I’d met L the same night around nine when she’d finished her work and was going home. On her way she’d stepped into U’s salon, where I with N, P, her boyfriend and a few other guys were killing time. We were talking in the hot N salon, where the air seemed to have stopped moving. There was sweat dripping from her neck to her wide cleavage, and a glinting circle appeared on her forehead that was surrounded by her frizzy hair. I remember that when we were talking about sex work she told that she didn’t do that much anymore, because she has a job. Every time she goes out with friends, she goes home at 1 am, langsung tidur, directly to bed. A few hors later we were hanging at Kali Acay and I noticed a beautiful guy trough my camera, a guy who wasn’t shy at all to be in the picture with a group of warias. A second later I saw him sharing a bike with L, they were both so happy. L gave a gentle kiss on the guy’s shoulder, and then she was impishly playing with her fingers near his groin. For me they looked like a hot couple and I was puzzled when the same sugar face came to me to beg my phone number, L still hanging around his neck. N set the things straight: “Her number is exclusively for warias only, khusus untuk waria.” Of course the guy tried his luck a few more times. Unfortunately I had no time to meet with them again, although from a researcher’s aspect it could have been interesting.
Our party started at U’s salon, where we had ordered a few bottles of a weird transparent drink, called Jenefer. Jenefer is bottled into a huge round one-liter bottle, it’s like gasoline and it’s often mixed with green Sprite. We closed the salon’s windows and doors and tried to gasp some air with a help of a fan or a piece of card board. It’s still unbearably hot, although it’s long after 9 pm. But of course no one of the neighbours or people passing by should see we’re sitting with a group in a salon that was opened a few moths ago and drinking alcoholic beverages. Not that it would be something that’s done very rarely on Papua, but social harmony is highly valued here. P’s boyfriend poured a shot of the green bubbly drink and passed it on, the beat coming from the big speakers set under the ceiling was ticking in everyone’s head.
P was seemingly worried when the shot reached me – because I was with a motor bike and I had told him that I didn’t have too much experience driving a motor bike in a Papuan night. But N said it was nothing, because the people in our country are used to drinking alcohol, there’s nothing to worry about. N seemed to have a lot of respect for our distant country. For example, once she introduced me repeatedly as „Cece, dari Estonia, ibu-kota Amerika.” Meaning, I’m from Estonia, the capital of America.
People nodded agreeably. Who wouldn’t know America?! It sounded so wicked that for a while I didn’t dare to correct her. I was giggling on my own. Estonia – the capital of America.
Despite of me having long term health problems on Papua, and of the weather being sweatting hot, and of being in a some stress arising from my research, I still thought I’d know my limits between social drinking and drinking that scatters the state of mind. It took about 3 shots. Actually it wasn’t the alcohol, it was life itself.

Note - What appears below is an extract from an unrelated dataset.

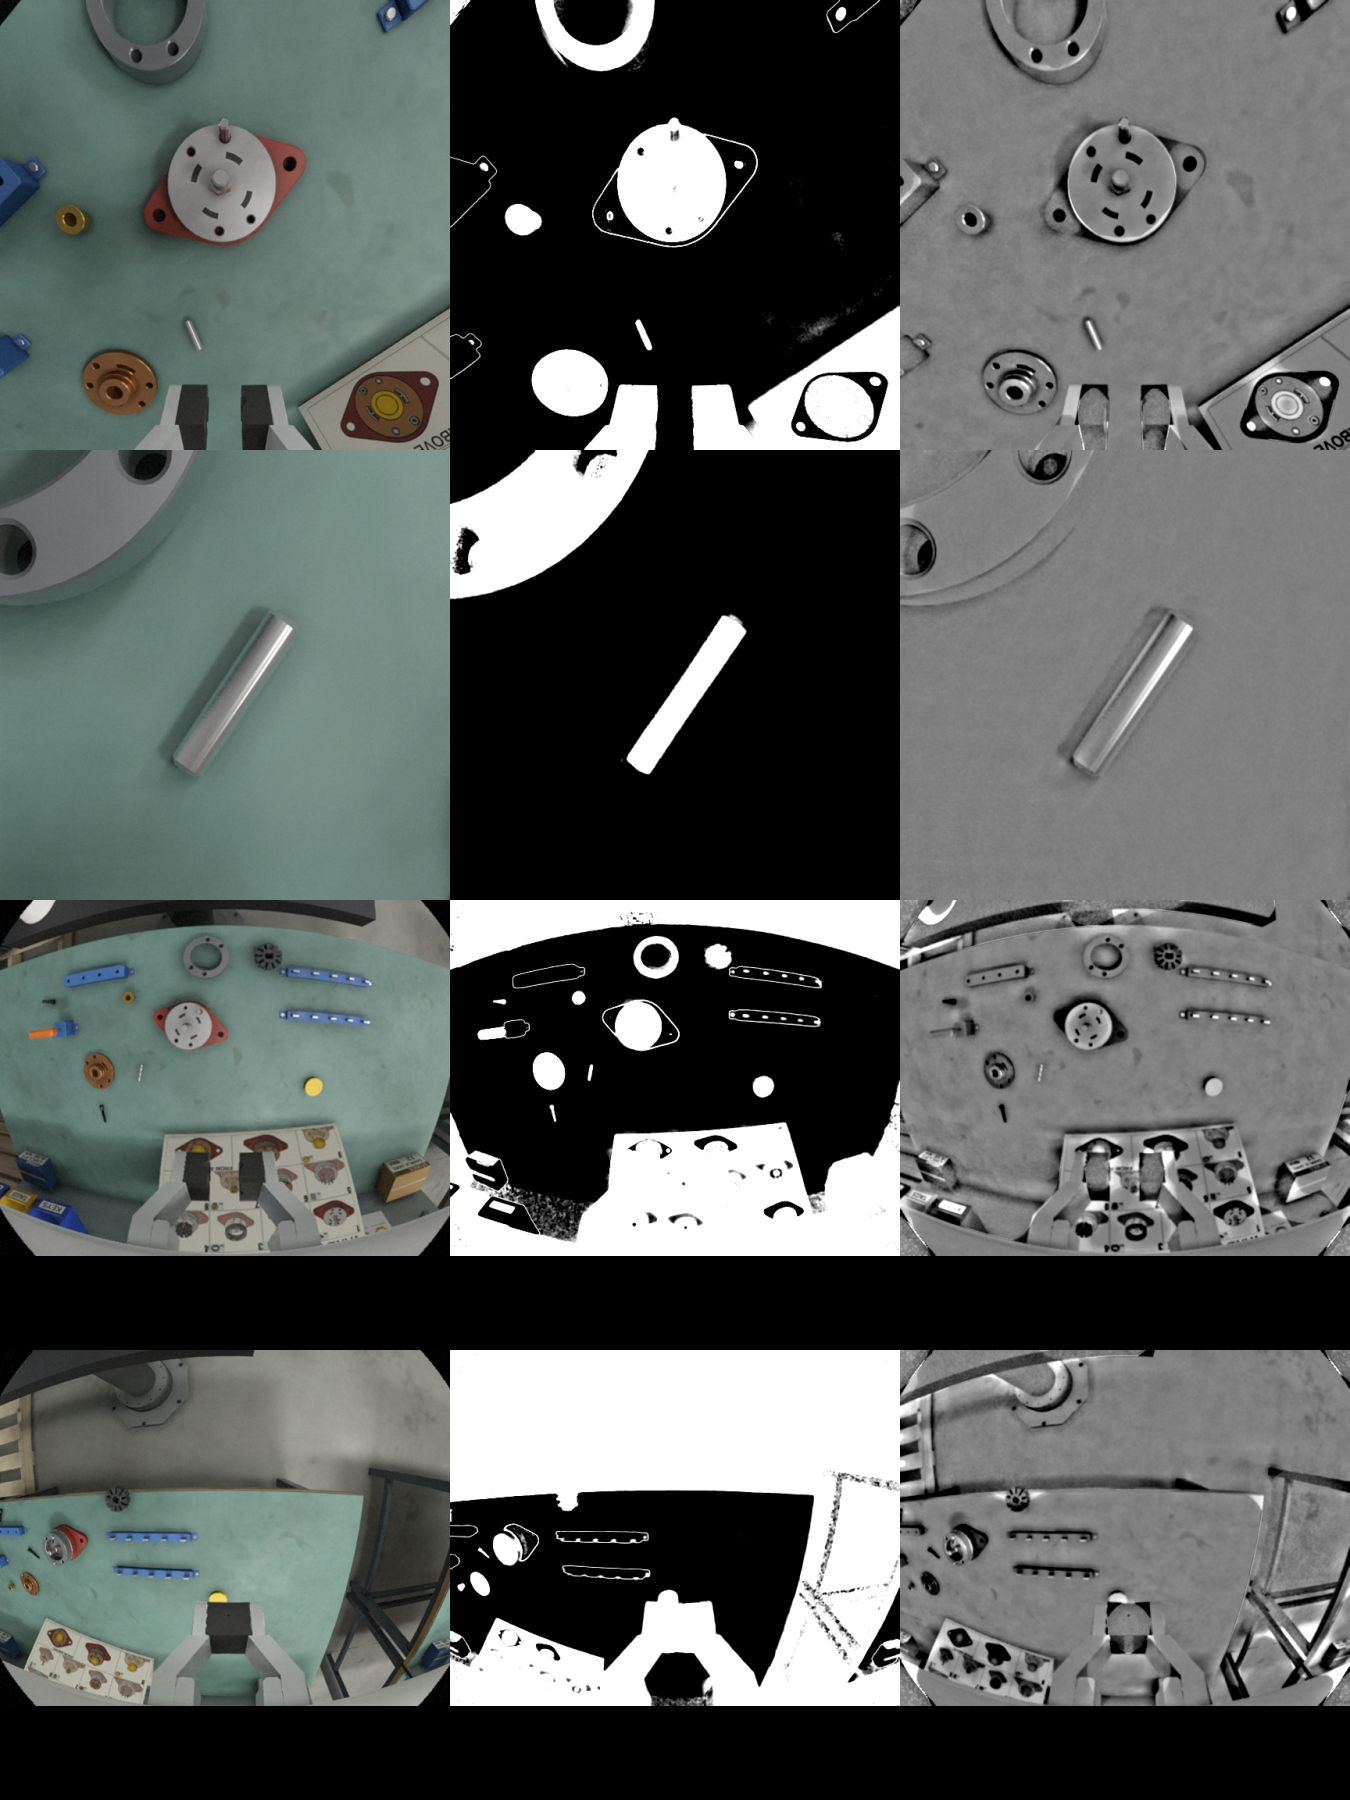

Saturday night – the night of the week we all get spoilt

Malam minggu or Saturday night has a special meaning here in Indonesia. This is the night of party, or as one of my friends here said: “The only night of the week, when we all get spoilt – kita semua hancur!”

Meanwhile I had already moved to downtown, to be closer to the night hotspots of the city and see what’s happening in the nightly worlds of the waria. The main hang-out area Tembok Berlin is just around the corner.

The only issue seems to be the fact that this here is not the typical Indonesia, which could be described as rather safe, even when being a single foreign woman at night-time in party locations. Some young warias warned me about motorbike taxis, which are very common means of transport in Irian Jaya: “Don’t you ever use the motorbike taxi at night! They pick you up, take you somewhere where they have group of friends waiting. Then they rape you – all of them!” Supposedly this has happened around here already quite a few times.

One of the nights we were driving to the southern market area in Sorong where there was some open-air party a’la Papua. We stopped the car, took a brief look from the windows and my waria friends stated: “No, no, this is way too dangerous – we can’t go out, you will be beaten up and you’ll get a knife!”

I saw bunch dark shadows of the Papuans dancing drunk in the beats of dangdut music – the kind of party no-one could imagine happening in some dark downtown spooky market area. Papuan spirit. And a drunk Papuan unfortunately is a very common stereotype here, and for a reason – you could really see a lot of drunk Papuan people on the streets, lost in life, probably discriminated for some generations. But my friends just couldn’t let me out to check out this party and we drove off to safer grounds such as Tembok Berlin.

Starlight nightclub stands alone and proud and glorious in Kampung Baru, Sorong, Papua

As it was Saturday night, warias were all nicely dressed up and beautifully shining. One of the older warias was sitting on the wall and proudly poring out strong local liquor – one for the waria elder of Sorong, another one for me, then again to the elder. Until it was time to head on clubbing.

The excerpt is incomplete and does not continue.